Ouvi sem desejar ouvir; anotei sem, egoisticamente, desejar anotar. Escrevo desejando escrever, mas porque se deve. Uma senhora idosa, isolada num prédio de bairro dormitório, foi descoberta na banheira, putrefacta, 3 anos depois de morta. Parece déjá vu, temos visto recentemente outros casos. Este parece-me ter uma novidade: a senhora tinha cinco filhos!
Em que sociedade estamos a viver? A política, o governo da sociedade, é só o convencionalismo da democracia formal, institucional, ritual, limitada ao voto ocasional? Uma sociedade de eleitores em que afinal toda a gente exerce o seu poder? Ou isto assim não vai lá, porque não podemos admitir que aconteçam coisas destas a "gente". Sei que os meus amigos sentem o que eu sinto ao escrever "gente". Não é "número de eleitor". Já nem é "povo", com as conotações que tinha na minha ideologia iniciada/iniciática na juventude. É simplesmente gente, "homo sum", que se lixe a luta de classes, embora que ela existe é verdade. E, muito mais, que se lixem as brincadeiras perversas dos meninos ex-jotas de fatinho Armani.
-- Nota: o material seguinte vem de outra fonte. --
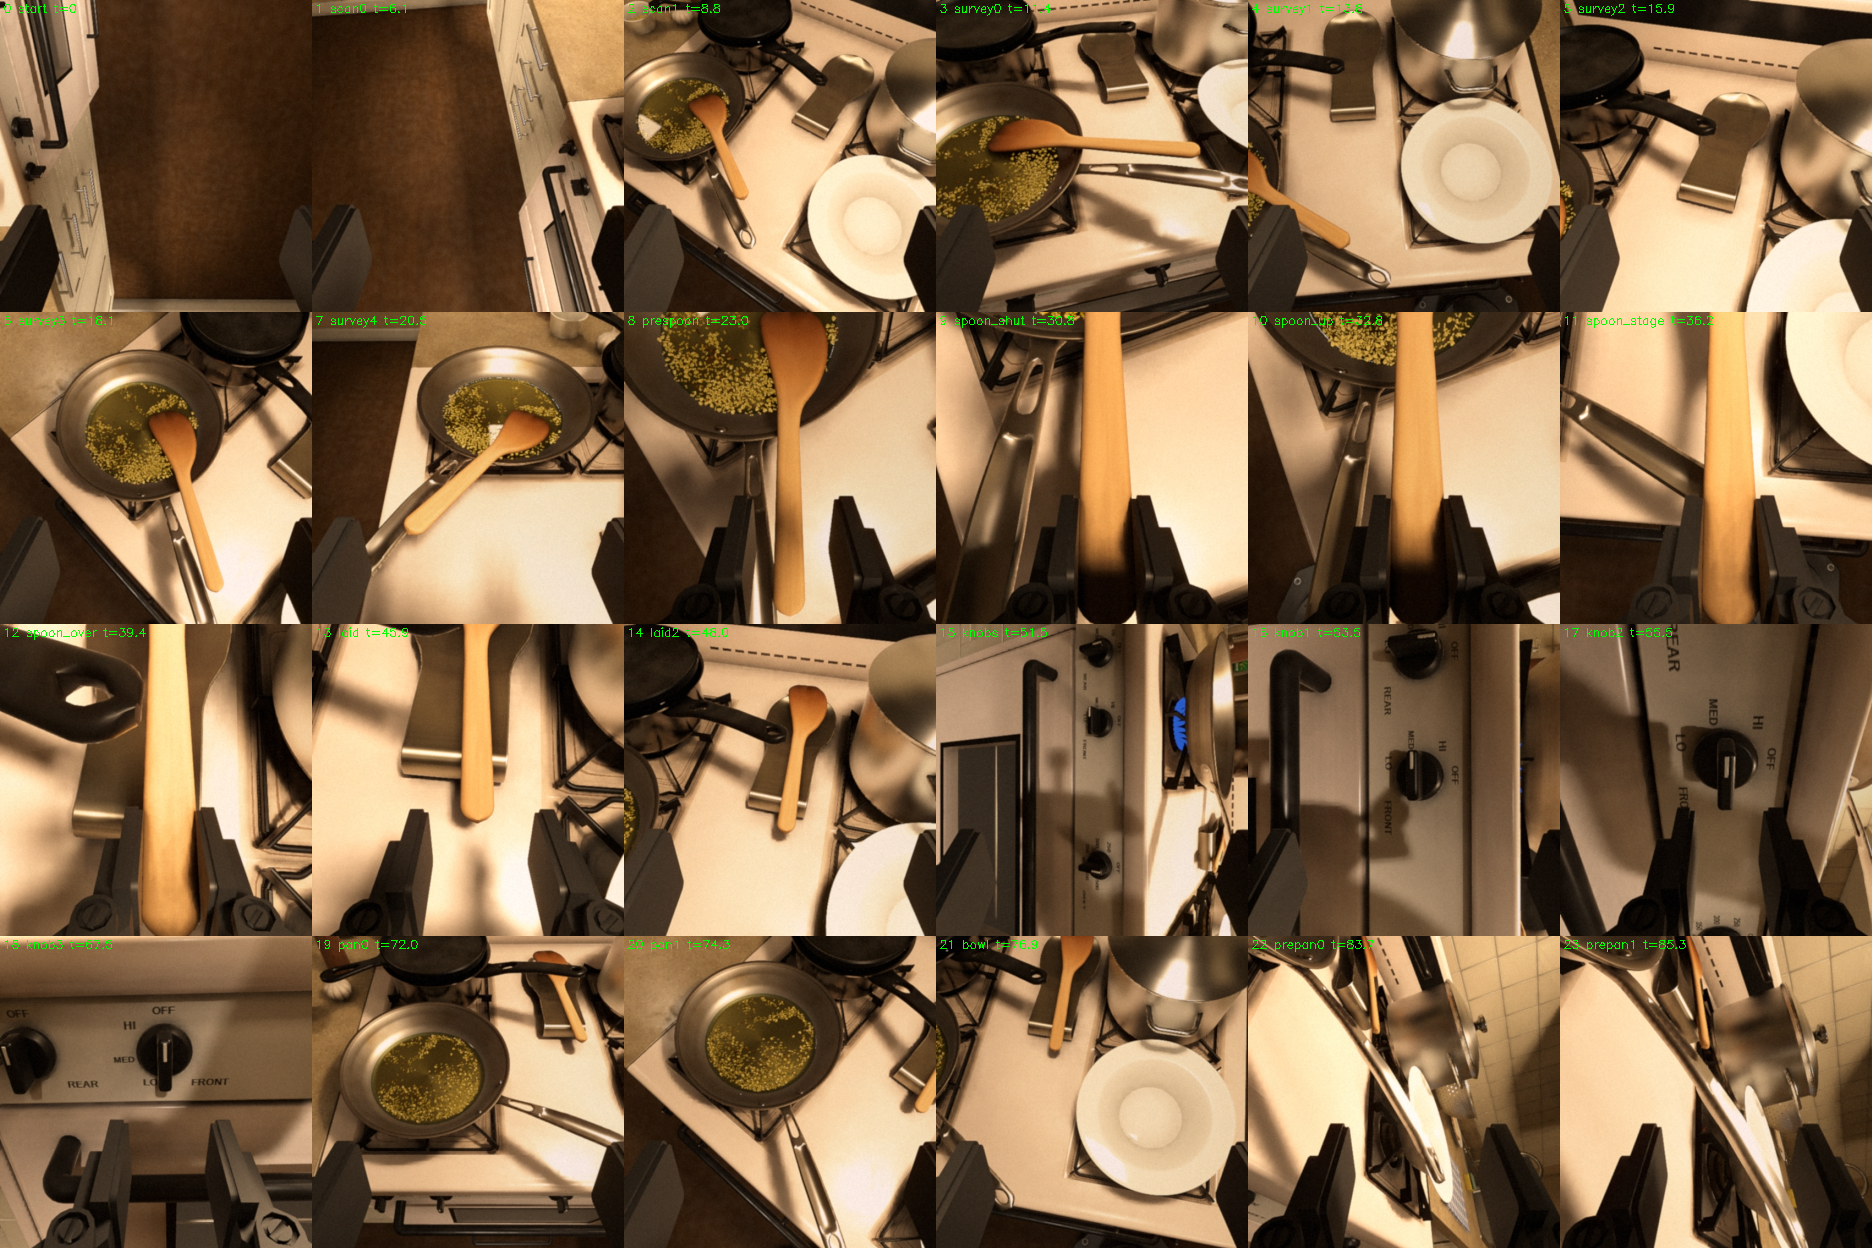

Claro que mantenho a minha perspetiva ideológica, porque, com abertura não sectária (a melhor coisa que aconteceu a Marx foi o colapso do mundo comunista) e porque acho que ela me permite refletir com abertura mas num quadro mental enquadrador e facilitador. Todavia, com dificuldades. O conflito de classes determinava mudanças, mas muitas vezes sem mudança de sistema. De longe em longe, revoluções, às vezes fracassadas (1848, 1870, mesmo 1917 muitos anos depois). Hoje, parece-me diferente. Não é só o fim de um ciclo político-económico, é a mudança para novo paradigma de civilização.
Desviando a conversa, mas ainda sobre "todo o mundo é composto de mudança", refleti há dois dias com os meus alunos (disciplina de "Racionalidade científica", na licenciatura em Biologia da Universidade Lusófona) com muito interesse e com sucesso, sobre o sentido otimista do progressismo, sobre a dialética, sobre o novo humanismo científico, sobre o princípio antrópico, sobre a espiral dos "retrocessos" aparentes mas a nível superior de evolução, sobre Hegel e Marx (percebendo eles que eu estava a falar do Marx filósofo e cientista, sem intenções minhas propagandísticas).
O resultado, em primeira reação, foi de perplexidade. Muito menos, afinal, do que há umas semanas atrás, quando me disseram "ó professor, esse gajo é um chato!". O gajo era Descartes... mas esse desabafo foi no princípio da aula. Depois, desta vez, eles mais abertos para a filosofia - ou melhor, como tento fazer, apenas uma conversa inteligente, para que só me falta o jardim, peripateticamente - uma discussão interessantíssima, para que o horário da aula não chegou. Nunca me gratificou tanto ser professor. Geração à rasca? Talvez, mas com todas as condições para vencerem essa batalha.
Voltando ao princípio da conversa: e essa tal pobre senhora pertencia à geração à rasca de licenciados com emprego precário?